My solution took only 143 seconds to do all the tests... of course,
my machine is a 3.2GHz P4, so it the solution ain't that fast.
Okay, so you may not totally agree with me on that, but I needed some
sort of intro here, right? Anyway, one area of mathematics that is
still rather young is that of origami. Yup, that Japanese art of paper
folding[1] is now being more thoroughly examined by mathematicians[2]
for applications in engineering and other fields.
The paper folding problem I proposed came to mind while thinking of
origami, but also while thinking on the mathematics of the Rubik's
Cube[3]. If the cube could be reduced down to a study in permutations,
groups and God's Algorithm, surely a simple folding problem could be
done as well.
Before we get to that, let's look at the common solution that most
people tried: model the paper as a two-dimensional array, each element
an array representing a stack of numbers. Each fold, then, would grab
various sub-arrays, twist and turn them, mash 'em back together until
you were left with a single array representing the final stack of
numbers.
Let's look at one of the cleanest solutions of the bunch, written by
Sander Land:
class Array
def reverse_each
map {|x| x.reverse}
end
end
First we have a helper method defined on Array that reverses each of
the items in the array, not the array itself. This is used to flip the
paper horizontally. My only complaint here is the name; I'm used to
seeing a number of "each" methods in Ruby as iterators that yield to a
block. Given the naturn of the problem, i would have preferred
"reflect_h" or similar.
def rightFold(grid)
grid.map { |row|
for ix in 0...row.length/2
row[ix] = row[-ix-1].reverse + row[ix]
end
row[0...row.length/2]
}
end
While some solutions included four different fold methods, one for
each direction, a few authors (including Sander) wrote only one fold
method, turning the paper before and after the fold to orient things
properly. A cleaner solution was generally found when turning, since
turn methods were generally much simpler than fold methods.

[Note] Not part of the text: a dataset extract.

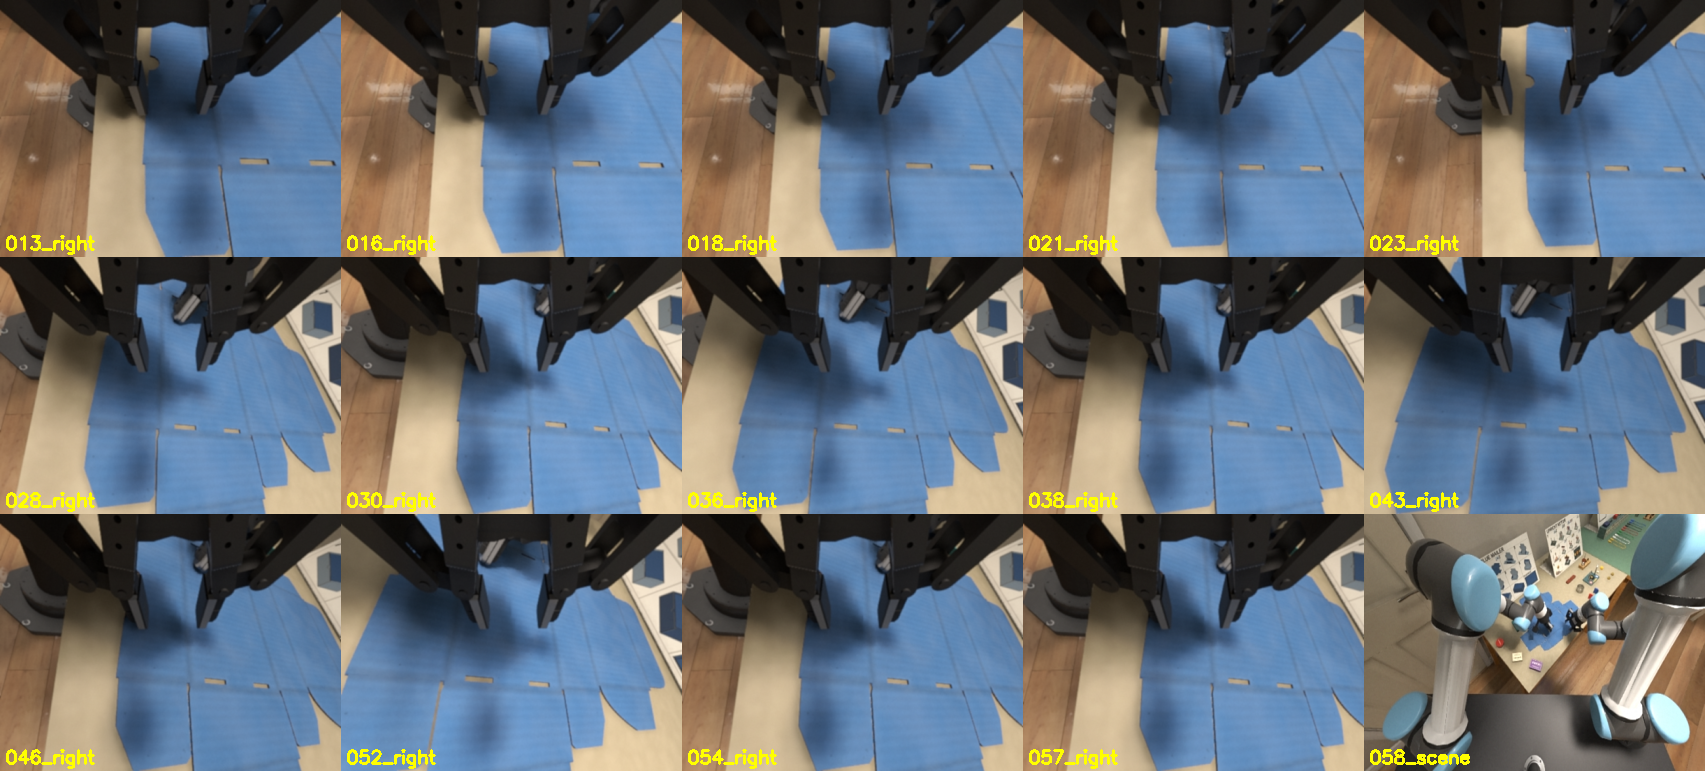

Sander implements a right-to-left fold a half-row at a time. Matching
pairs of stacks are found via positive (for the left side) and
negative (right side) indices. Since this is a right-to-left fold, the
right side folds over on top the left, which makes it first in the new
stack but also reversed.
def fold(str,w=8,h=8)
grid = Array.new(h) {|y| Array.new(w) {|x| [w*y+x+1] } }
str.each_byte {|c|
grid = case c
when ?R then rightFold(grid)
when ?L then rightFold(grid.reverse_each).reverse_each
when ?B then rightFold(grid.transpose).transpose
when ?T then rightFold(grid.reverse.transpose).transpose.reverse
end
}
raise "invalid folding instructions" unless grid.length == 1 &&
grid[0].length == 1
return grid[0][0]
end
Now the actual folding code. After creating the grid (i.e., paper),
Sander iterates over each command, updating the grid with the result
of a combination of rightFold, reverse_each, and the Array methods
transpose and reverse. Take a moment to see what gets passed into
rightFold and what gets done with the result from rightFold; with some
effort, you'll see how he is turning the paper before folding, then
turning it back.
With a little more work here (an improved name, a couple more helpers)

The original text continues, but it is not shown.